My point here is not that she is the victim of his manipulations.   (Let us not deny her the right to her sense of agency.)   It is that she tried to use him as an instrument of her own social ambitions and became the object of ridicule by her peers—other women.

So, if young men are instruments of young women’s social ambitions, the measure of their popularity on campus, why is “slut shaming” so popular among women?

The key, I believe, is insecurity:   Young women (and young men too, for that matter) are insecure about their social identities, both present and future.   They are thrown into a mix of strangers from different social backgrounds.  In that mix, the competition for the “goods” on offer—whether those goods are popularity, grades, graduate school admission or athletic prowess– is fierce.  College is a “grading pool,” in which they must sink or swim.

The Pecking Order

College has become the proving ground for establishing the social “pecking order” among women (and, separately, among men).

In the animal kingdom,  chickens establish a pecking order very quickly.

“Pecking order rank determines the order in which chickens can access food, water, and dust-bathing areas…The good news is that, at least among a flock of chickens born and raised together, the pecking order is established early on and the birds live in relative harmony, with only minor skirmishes now and then to reinforce who is in charge.” http://modernfarmer.com/2016/03/pecking-order/

Not so on college campuses, where none of these students are born and raised together; and where there is a continual jousting and negotiation for social identity, for ways of validating one’s claim to privilege and dominance in the status hierarchy.

“Standing Out” vs. “Fitting In”

College is a test (and, possibly, a refutation) of the assumptions of equal opportunity, with its mix of cultures and backgrounds.  Students scramble, both for acceptance and distinction—for “standing out” and “fitting in.”   But while it does create opportunity for smart kids on scholarships,  college also represents a formidable challenge to their cultural competence and a substantial risk to their self-esteem.  Not surprisingly, minority students and students from working class backgrounds drop out in large numbers.

And for those for whom “fitting in” or being accepted by one’s more privileged peers becomes paramount, sex represents a way of establishing one’s status; and it also contains the possibility for both shaming and being shamed.

Uncertainty and Information

Insecurity is also driven by uncertainty and lack of information.   It used to be the case that many, if not most women went to college to get their “MRS.”    Now it is not at all clear which paths will most likely lead to success, however defined.  The role of college in finding the right path has become increasingly opaque.
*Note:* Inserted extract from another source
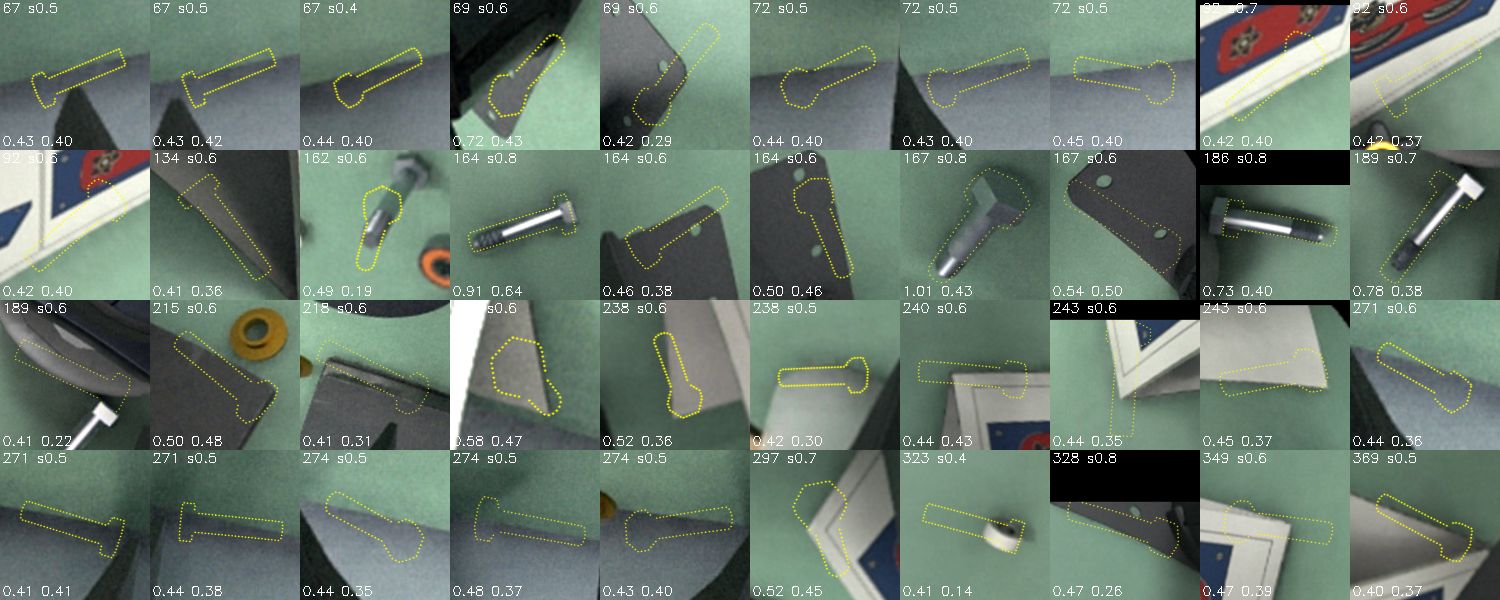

Is it a matter of excelling academically, impressing your professors and going on to graduate or professional school (and possibly meeting a life partner there)?   Or hanging out /networking with peers of your own status of origin in the hope of making social connections that will be useful later?   Or writing that critical article that gets picked up and published in the Washington Post?

Shame and Social Control

Women–driven by insecurity, in the face of uncertainty and the absence of information, in close proximity with strangers all competing for goods perceived as scarce–use shame as a method of social control and manipulation, for the establishment and practice of dominance relations with other women.
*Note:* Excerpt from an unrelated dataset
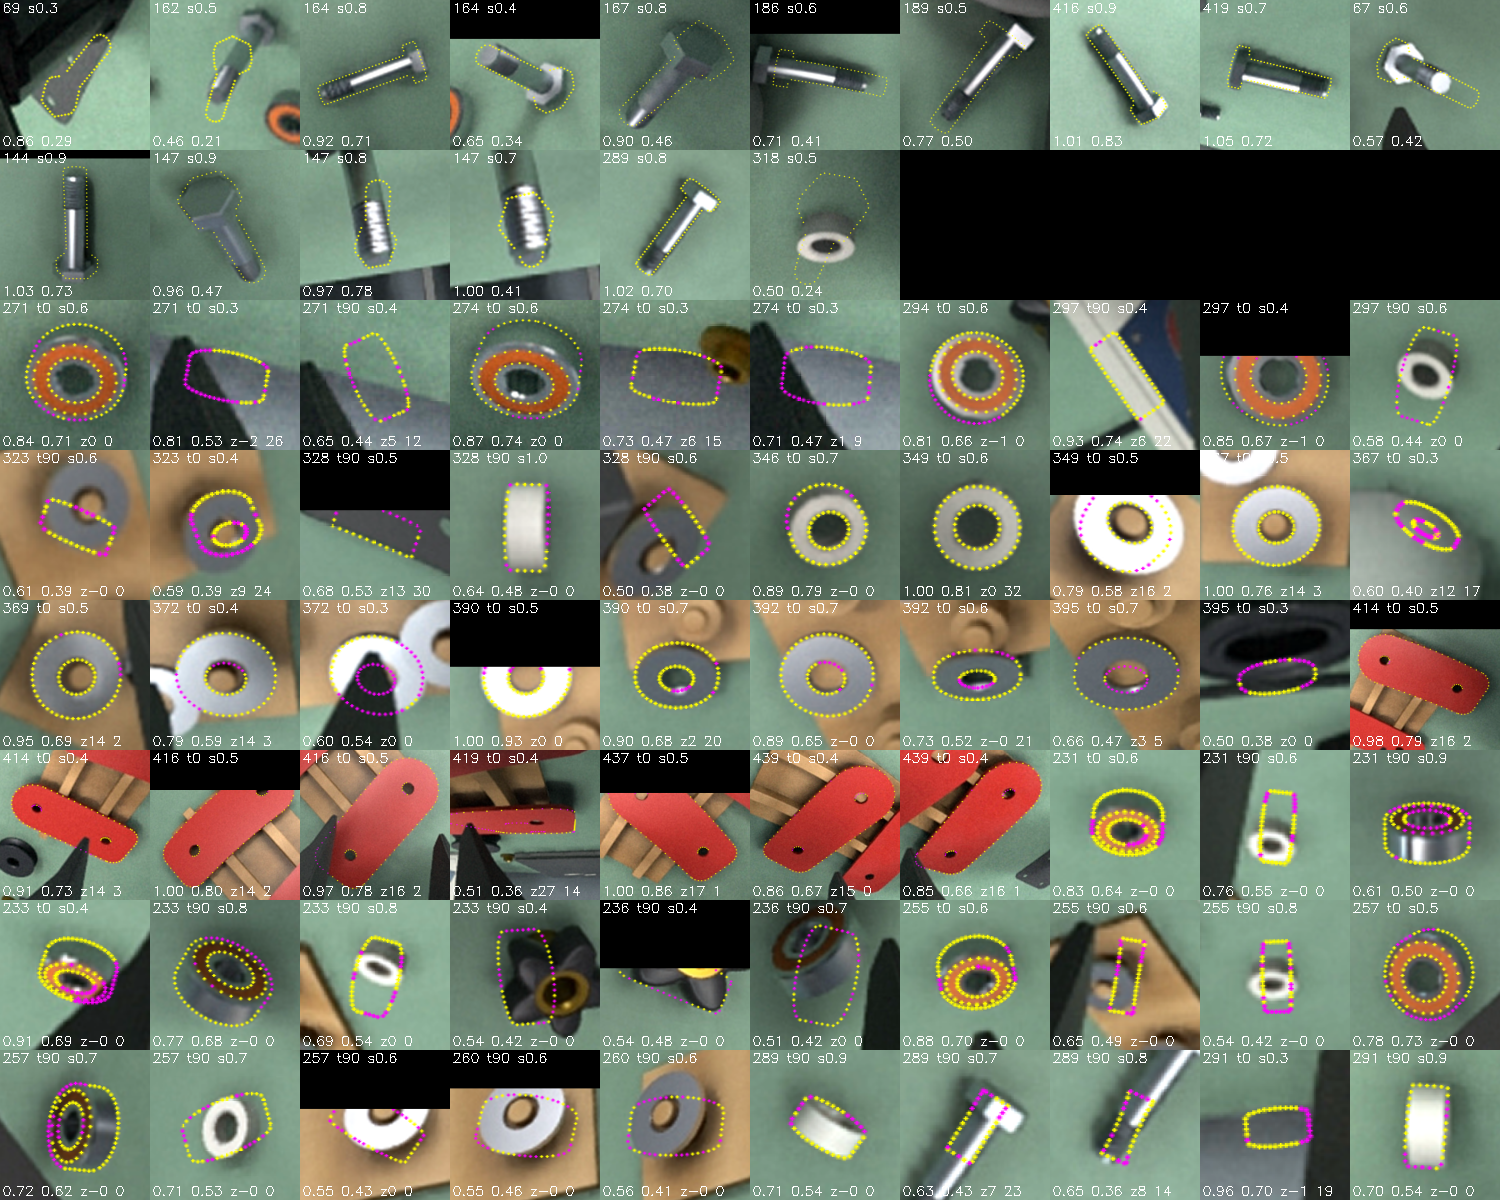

Men, of course, have their dominance rituals too; in which attractive young women are used as instruments to gauge their own social success and approval by their peers.  But women, until recently (with the exception of a highly privileged few—e.g. Catherine the Great and her ilk) , have not had the freedom and the power to use men as instruments, to be used and discarded, in the same way that men have used women.    Campus sex has become a skirmish not only in wars among women, but in the war of all against all.

Writing Prompt:  

Did status competition affect your own college experience?  In what way?  How did you deal with it?  If you had it to do over, what would you do differently?